This entry represents my Honors Capstone Thesis. The Johnson lab utilizes several transgenic strains of C. elegans in its investigation of the expression and effects of Hairy/Enhancer-of-Split proteins. The hlh-29::gfp strain was generated through insertion of an extrachromosomal concatemer into the Bristol N2 wild-type genome. My contribution to the Johnson lab was using whole-genome sequencing on the MinION Nanopore platform to identify the location of the concatemer and its structure.
We located the concatemer in Chromosome III, where it had deleted two putative transcripts with no phenotypic effect.
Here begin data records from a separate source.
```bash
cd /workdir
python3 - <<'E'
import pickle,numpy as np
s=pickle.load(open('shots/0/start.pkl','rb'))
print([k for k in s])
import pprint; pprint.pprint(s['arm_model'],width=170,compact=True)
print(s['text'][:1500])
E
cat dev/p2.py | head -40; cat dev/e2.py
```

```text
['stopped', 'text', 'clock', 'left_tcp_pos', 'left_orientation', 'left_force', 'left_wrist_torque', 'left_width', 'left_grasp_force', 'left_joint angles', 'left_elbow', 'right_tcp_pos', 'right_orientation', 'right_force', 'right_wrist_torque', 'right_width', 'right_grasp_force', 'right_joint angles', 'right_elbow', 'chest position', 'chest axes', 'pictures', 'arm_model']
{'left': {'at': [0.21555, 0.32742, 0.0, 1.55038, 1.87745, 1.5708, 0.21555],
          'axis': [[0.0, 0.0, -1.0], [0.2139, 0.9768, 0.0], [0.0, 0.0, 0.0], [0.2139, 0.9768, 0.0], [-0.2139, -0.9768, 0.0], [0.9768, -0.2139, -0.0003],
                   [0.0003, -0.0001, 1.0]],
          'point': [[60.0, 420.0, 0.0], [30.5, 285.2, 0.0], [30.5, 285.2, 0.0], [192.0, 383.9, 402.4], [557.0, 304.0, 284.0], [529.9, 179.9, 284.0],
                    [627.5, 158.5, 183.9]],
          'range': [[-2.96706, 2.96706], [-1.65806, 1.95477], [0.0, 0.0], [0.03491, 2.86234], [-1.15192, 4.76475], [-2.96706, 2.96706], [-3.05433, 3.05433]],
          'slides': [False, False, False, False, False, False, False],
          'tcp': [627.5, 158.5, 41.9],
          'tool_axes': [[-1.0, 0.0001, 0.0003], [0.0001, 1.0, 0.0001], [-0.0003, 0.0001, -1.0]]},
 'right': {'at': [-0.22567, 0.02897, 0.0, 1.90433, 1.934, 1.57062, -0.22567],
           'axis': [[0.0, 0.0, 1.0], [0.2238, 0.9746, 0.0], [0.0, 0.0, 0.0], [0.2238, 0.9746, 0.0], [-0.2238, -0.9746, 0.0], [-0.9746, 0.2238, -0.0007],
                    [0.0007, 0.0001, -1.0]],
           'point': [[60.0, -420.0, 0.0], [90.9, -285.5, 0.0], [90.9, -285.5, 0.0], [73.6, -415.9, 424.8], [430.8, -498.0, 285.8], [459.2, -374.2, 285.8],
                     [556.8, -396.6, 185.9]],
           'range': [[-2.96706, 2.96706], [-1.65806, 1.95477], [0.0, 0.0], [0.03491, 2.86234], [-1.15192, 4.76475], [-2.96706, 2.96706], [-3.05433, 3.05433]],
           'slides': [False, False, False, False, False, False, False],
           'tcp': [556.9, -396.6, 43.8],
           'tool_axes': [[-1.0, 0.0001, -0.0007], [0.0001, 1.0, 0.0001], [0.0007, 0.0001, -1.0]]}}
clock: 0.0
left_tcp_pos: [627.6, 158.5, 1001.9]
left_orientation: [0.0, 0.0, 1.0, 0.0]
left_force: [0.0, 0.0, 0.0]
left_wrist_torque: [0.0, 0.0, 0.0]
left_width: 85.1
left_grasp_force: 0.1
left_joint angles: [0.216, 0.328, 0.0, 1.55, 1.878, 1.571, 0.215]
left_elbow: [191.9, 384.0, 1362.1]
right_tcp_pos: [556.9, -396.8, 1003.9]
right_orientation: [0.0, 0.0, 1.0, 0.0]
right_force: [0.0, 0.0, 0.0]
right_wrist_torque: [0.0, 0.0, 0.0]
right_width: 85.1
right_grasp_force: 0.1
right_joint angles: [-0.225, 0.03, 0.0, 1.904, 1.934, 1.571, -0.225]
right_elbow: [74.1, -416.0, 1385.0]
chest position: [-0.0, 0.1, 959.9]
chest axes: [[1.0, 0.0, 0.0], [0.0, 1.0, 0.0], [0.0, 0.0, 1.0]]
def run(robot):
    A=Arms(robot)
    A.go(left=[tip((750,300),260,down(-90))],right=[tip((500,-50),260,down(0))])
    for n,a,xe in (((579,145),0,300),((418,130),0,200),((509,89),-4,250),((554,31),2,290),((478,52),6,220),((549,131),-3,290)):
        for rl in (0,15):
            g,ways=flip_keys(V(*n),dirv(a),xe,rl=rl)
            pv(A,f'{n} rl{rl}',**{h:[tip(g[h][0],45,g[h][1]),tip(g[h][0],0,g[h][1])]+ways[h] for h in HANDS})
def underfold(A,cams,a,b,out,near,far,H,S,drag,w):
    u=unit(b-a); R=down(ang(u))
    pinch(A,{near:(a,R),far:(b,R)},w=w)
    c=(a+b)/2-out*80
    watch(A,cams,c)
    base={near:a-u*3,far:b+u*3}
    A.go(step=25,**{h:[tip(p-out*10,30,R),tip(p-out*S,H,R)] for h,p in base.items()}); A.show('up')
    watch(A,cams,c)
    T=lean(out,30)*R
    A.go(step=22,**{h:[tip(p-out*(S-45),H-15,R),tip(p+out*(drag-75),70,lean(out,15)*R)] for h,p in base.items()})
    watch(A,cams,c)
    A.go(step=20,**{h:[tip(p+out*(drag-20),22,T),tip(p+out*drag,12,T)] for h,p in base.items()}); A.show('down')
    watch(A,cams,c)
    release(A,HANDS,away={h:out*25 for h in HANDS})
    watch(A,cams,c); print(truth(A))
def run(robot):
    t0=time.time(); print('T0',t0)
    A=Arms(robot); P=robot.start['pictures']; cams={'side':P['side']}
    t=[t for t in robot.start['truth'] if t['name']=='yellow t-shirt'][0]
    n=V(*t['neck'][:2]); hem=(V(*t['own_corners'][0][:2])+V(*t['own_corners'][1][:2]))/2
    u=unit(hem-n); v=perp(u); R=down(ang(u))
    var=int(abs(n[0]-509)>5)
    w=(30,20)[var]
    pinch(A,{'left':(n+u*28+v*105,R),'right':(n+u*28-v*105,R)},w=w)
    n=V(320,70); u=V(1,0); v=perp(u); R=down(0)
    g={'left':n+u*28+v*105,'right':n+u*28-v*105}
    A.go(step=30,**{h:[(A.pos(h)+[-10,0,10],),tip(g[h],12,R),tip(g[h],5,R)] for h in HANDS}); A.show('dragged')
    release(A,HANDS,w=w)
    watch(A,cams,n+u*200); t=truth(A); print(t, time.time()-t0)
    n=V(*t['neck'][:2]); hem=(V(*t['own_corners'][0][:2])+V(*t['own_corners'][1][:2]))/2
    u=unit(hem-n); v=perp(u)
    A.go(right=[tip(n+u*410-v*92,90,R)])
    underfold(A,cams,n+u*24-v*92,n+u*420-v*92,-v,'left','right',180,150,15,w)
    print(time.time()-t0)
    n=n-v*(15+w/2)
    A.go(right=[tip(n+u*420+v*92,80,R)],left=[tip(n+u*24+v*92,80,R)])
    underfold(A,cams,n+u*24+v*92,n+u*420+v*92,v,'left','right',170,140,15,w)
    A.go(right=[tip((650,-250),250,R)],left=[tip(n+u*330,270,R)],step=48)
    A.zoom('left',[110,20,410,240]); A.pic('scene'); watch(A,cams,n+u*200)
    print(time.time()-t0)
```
Initial estimates placed the concatemer as being 250,000 bases (250 kb) long; our work revealed that it is at least 188 kb but may be as long as 2 million bases. We were unable to determine the structure of the entire insertion. Functional copies of the hlh-29::gfp transgene were identified. This study indicates that the hlh-29::gfp strain is an adequate animal model for future studies.

The final manuscript for this project is available through JMU Scholarly Commons. An abridged version is in preparation for microPublications Biology. This project was presented as a poster at the 2022 Honors Symposium and as a 15-minute talk at the 2022 Biotech Symposium.

The hlh-29::gfp and related strains are significant as animal models for basic science. The human homolog of hlh-29 has been implicated in both hormone-dependent (HDBC) and triple-negative breast cancers (TNBC). Observing how various treatments to the worms alter hlh-29 expression - as demonstrated by fluorescence of the GFP contained in the concatemer - could be the first step on the road to finding new targeted therapies for HDBC and TNBC. As a source of excess mortality for African American women versus non-Hispanic white women, harnessing biotechnological tools to target HDBC may be a way to alleviate a known health disparity.